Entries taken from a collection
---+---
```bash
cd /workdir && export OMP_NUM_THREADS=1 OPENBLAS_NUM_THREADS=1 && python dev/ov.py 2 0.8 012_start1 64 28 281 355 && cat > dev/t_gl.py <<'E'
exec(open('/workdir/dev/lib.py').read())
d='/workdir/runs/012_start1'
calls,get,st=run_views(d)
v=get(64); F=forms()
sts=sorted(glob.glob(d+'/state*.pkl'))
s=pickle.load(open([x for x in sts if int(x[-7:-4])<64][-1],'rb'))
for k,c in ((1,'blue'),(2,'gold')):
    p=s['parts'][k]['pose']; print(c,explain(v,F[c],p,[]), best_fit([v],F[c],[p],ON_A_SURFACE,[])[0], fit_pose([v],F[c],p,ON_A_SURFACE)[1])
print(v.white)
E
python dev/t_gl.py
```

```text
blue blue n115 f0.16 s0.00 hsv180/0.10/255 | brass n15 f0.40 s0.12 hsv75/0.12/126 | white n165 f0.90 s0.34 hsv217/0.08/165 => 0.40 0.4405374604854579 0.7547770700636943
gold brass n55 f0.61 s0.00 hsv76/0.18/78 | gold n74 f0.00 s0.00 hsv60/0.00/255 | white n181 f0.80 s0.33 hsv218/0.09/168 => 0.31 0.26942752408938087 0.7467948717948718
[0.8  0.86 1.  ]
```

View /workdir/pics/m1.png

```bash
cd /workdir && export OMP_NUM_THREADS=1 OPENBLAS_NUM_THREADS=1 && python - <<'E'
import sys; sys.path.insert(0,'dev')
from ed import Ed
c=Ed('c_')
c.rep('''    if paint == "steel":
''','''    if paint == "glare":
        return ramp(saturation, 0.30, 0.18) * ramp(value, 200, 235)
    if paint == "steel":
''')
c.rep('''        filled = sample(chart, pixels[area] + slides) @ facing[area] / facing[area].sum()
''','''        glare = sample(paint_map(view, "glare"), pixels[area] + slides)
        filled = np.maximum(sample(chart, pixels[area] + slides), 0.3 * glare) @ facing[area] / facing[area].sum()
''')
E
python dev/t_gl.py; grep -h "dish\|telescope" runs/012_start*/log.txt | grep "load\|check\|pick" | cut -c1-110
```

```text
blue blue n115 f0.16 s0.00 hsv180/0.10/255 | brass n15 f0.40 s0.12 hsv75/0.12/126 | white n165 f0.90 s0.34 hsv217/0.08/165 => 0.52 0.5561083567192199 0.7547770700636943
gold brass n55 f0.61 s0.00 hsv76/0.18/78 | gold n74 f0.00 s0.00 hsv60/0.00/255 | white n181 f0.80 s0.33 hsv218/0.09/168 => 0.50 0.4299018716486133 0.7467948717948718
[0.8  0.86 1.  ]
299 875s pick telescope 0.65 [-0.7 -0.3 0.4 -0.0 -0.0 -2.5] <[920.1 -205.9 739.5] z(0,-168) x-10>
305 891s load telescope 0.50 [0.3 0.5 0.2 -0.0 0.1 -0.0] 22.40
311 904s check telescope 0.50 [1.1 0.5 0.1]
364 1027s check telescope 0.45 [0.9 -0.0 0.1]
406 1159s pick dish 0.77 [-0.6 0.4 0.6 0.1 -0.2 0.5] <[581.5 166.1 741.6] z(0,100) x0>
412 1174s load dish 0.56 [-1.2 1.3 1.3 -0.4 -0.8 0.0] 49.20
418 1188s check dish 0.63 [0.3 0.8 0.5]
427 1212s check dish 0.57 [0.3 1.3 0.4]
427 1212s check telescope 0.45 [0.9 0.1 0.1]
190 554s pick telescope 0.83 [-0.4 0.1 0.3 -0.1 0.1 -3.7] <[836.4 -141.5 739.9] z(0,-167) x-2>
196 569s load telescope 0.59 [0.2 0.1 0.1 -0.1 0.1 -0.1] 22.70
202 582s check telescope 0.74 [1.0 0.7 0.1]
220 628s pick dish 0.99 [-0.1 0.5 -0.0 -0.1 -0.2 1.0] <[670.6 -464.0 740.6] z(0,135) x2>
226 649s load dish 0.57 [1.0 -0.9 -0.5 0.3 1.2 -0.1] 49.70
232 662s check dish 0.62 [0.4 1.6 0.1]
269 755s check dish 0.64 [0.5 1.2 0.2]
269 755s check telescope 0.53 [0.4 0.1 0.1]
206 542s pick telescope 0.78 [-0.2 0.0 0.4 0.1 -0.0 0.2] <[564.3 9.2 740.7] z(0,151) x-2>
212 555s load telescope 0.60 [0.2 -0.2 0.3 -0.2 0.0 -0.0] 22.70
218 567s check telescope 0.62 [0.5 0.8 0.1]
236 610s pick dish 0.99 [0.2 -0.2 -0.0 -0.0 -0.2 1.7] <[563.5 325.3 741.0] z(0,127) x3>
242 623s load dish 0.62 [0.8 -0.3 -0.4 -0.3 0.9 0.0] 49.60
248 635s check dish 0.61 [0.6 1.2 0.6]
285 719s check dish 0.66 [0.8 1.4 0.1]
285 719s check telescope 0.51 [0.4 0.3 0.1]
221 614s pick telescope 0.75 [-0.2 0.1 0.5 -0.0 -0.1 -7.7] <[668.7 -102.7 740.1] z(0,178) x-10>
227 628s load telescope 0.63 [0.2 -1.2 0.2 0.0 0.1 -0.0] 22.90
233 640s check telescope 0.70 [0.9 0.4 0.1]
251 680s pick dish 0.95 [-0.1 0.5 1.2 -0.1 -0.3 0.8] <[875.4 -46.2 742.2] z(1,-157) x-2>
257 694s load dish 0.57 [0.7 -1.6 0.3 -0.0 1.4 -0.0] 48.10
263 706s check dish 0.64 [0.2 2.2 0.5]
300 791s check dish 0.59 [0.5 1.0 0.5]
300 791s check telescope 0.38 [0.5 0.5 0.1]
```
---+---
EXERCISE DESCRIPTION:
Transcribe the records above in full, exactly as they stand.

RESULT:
```bash
cd /workdir && export OMP_NUM_THREADS=1 OPENBLAS_NUM_THREADS=1 && python dev/ov.py 2 0.8 012_start1 64 28 281 355 && cat > dev/t_gl.py <<'E'
exec(open('/workdir/dev/lib.py').read())
d='/workdir/runs/012_start1'
calls,get,st=run_views(d)
v=get(64); F=forms()
sts=sorted(glob.glob(d+'/state*.pkl'))
s=pickle.load(open([x for x in sts if int(x[-7:-4])<64][-1],'rb'))
for k,c in ((1,'blue'),(2,'gold')):
    p=s['parts'][k]['pose']; print(c,explain(v,F[c],p,[]), best_fit([v],F[c],[p],ON_A_SURFACE,[])[0], fit_pose([v],F[c],p,ON_A_SURFACE)[1])
print(v.white)
E
python dev/t_gl.py
```

```text
blue blue n115 f0.16 s0.00 hsv180/0.10/255 | brass n15 f0.40 s0.12 hsv75/0.12/126 | white n165 f0.90 s0.34 hsv217/0.08/165 => 0.40 0.4405374604854579 0.7547770700636943
gold brass n55 f0.61 s0.00 hsv76/0.18/78 | gold n74 f0.00 s0.00 hsv60/0.00/255 | white n181 f0.80 s0.33 hsv218/0.09/168 => 0.31 0.26942752408938087 0.7467948717948718
[0.8  0.86 1.  ]
```

View /workdir/pics/m1.png

```bash
cd /workdir && export OMP_NUM_THREADS=1 OPENBLAS_NUM_THREADS=1 && python - <<'E'
import sys; sys.path.insert(0,'dev')
from ed import Ed
c=Ed('c_')
c.rep('''    if paint == "steel":
''','''    if paint == "glare":
        return ramp(saturation, 0.30, 0.18) * ramp(value, 200, 235)
    if paint == "steel":
''')
c.rep('''        filled = sample(chart, pixels[area] + slides) @ facing[area] / facing[area].sum()
''','''        glare = sample(paint_map(view, "glare"), pixels[area] + slides)
        filled = np.maximum(sample(chart, pixels[area] + slides), 0.3 * glare) @ facing[area] / facing[area].sum()
''')
E
python dev/t_gl.py; grep -h "dish\|telescope" runs/012_start*/log.txt | grep "load\|check\|pick" | cut -c1-110
```

```text
blue blue n115 f0.16 s0.00 hsv180/0.10/255 | brass n15 f0.40 s0.12 hsv75/0.12/126 | white n165 f0.90 s0.34 hsv217/0.08/165 => 0.52 0.5561083567192199 0.7547770700636943
gold brass n55 f0.61 s0.00 hsv76/0.18/78 | gold n74 f0.00 s0.00 hsv60/0.00/255 | white n181 f0.80 s0.33 hsv218/0.09/168 => 0.50 0.4299018716486133 0.7467948717948718
[0.8  0.86 1.  ]
299 875s pick telescope 0.65 [-0.7 -0.3 0.4 -0.0 -0.0 -2.5] <[920.1 -205.9 739.5] z(0,-168) x-10>
305 891s load telescope 0.50 [0.3 0.5 0.2 -0.0 0.1 -0.0] 22.40
311 904s check telescope 0.50 [1.1 0.5 0.1]
364 1027s check telescope 0.45 [0.9 -0.0 0.1]
406 1159s pick dish 0.77 [-0.6 0.4 0.6 0.1 -0.2 0.5] <[581.5 166.1 741.6] z(0,100) x0>
412 1174s load dish 0.56 [-1.2 1.3 1.3 -0.4 -0.8 0.0] 49.20
418 1188s check dish 0.63 [0.3 0.8 0.5]
427 1212s check dish 0.57 [0.3 1.3 0.4]
427 1212s check telescope 0.45 [0.9 0.1 0.1]
190 554s pick telescope 0.83 [-0.4 0.1 0.3 -0.1 0.1 -3.7] <[836.4 -141.5 739.9] z(0,-167) x-2>
196 569s load telescope 0.59 [0.2 0.1 0.1 -0.1 0.1 -0.1] 22.70
202 582s check telescope 0.74 [1.0 0.7 0.1]
220 628s pick dish 0.99 [-0.1 0.5 -0.0 -0.1 -0.2 1.0] <[670.6 -464.0 740.6] z(0,135) x2>
226 649s load dish 0.57 [1.0 -0.9 -0.5 0.3 1.2 -0.1] 49.70
232 662s check dish 0.62 [0.4 1.6 0.1]
269 755s check dish 0.64 [0.5 1.2 0.2]
269 755s check telescope 0.53 [0.4 0.1 0.1]
206 542s pick telescope 0.78 [-0.2 0.0 0.4 0.1 -0.0 0.2] <[564.3 9.2 740.7] z(0,151) x-2>
212 555s load telescope 0.60 [0.2 -0.2 0.3 -0.2 0.0 -0.0] 22.70
218 567s check telescope 0.62 [0.5 0.8 0.1]
236 610s pick dish 0.99 [0.2 -0.2 -0.0 -0.0 -0.2 1.7] <[563.5 325.3 741.0] z(0,127) x3>
242 623s load dish 0.62 [0.8 -0.3 -0.4 -0.3 0.9 0.0] 49.60
248 635s check dish 0.61 [0.6 1.2 0.6]
285 719s check dish 0.66 [0.8 1.4 0.1]
285 719s check telescope 0.51 [0.4 0.3 0.1]
221 614s pick telescope 0.75 [-0.2 0.1 0.5 -0.0 -0.1 -7.7] <[668.7 -102.7 740.1] z(0,178) x-10>
227 628s load telescope 0.63 [0.2 -1.2 0.2 0.0 0.1 -0.0] 22.90
233 640s check telescope 0.70 [0.9 0.4 0.1]
251 680s pick dish 0.95 [-0.1 0.5 1.2 -0.1 -0.3 0.8] <[875.4 -46.2 742.2] z(1,-157) x-2>
257 694s load dish 0.57 [0.7 -1.6 0.3 -0.0 1.4 -0.0] 48.10
263 706s check dish 0.64 [0.2 2.2 0.5]
300 791s check dish 0.59 [0.5 1.0 0.5]
300 791s check telescope 0.38 [0.5 0.5 0.1]
```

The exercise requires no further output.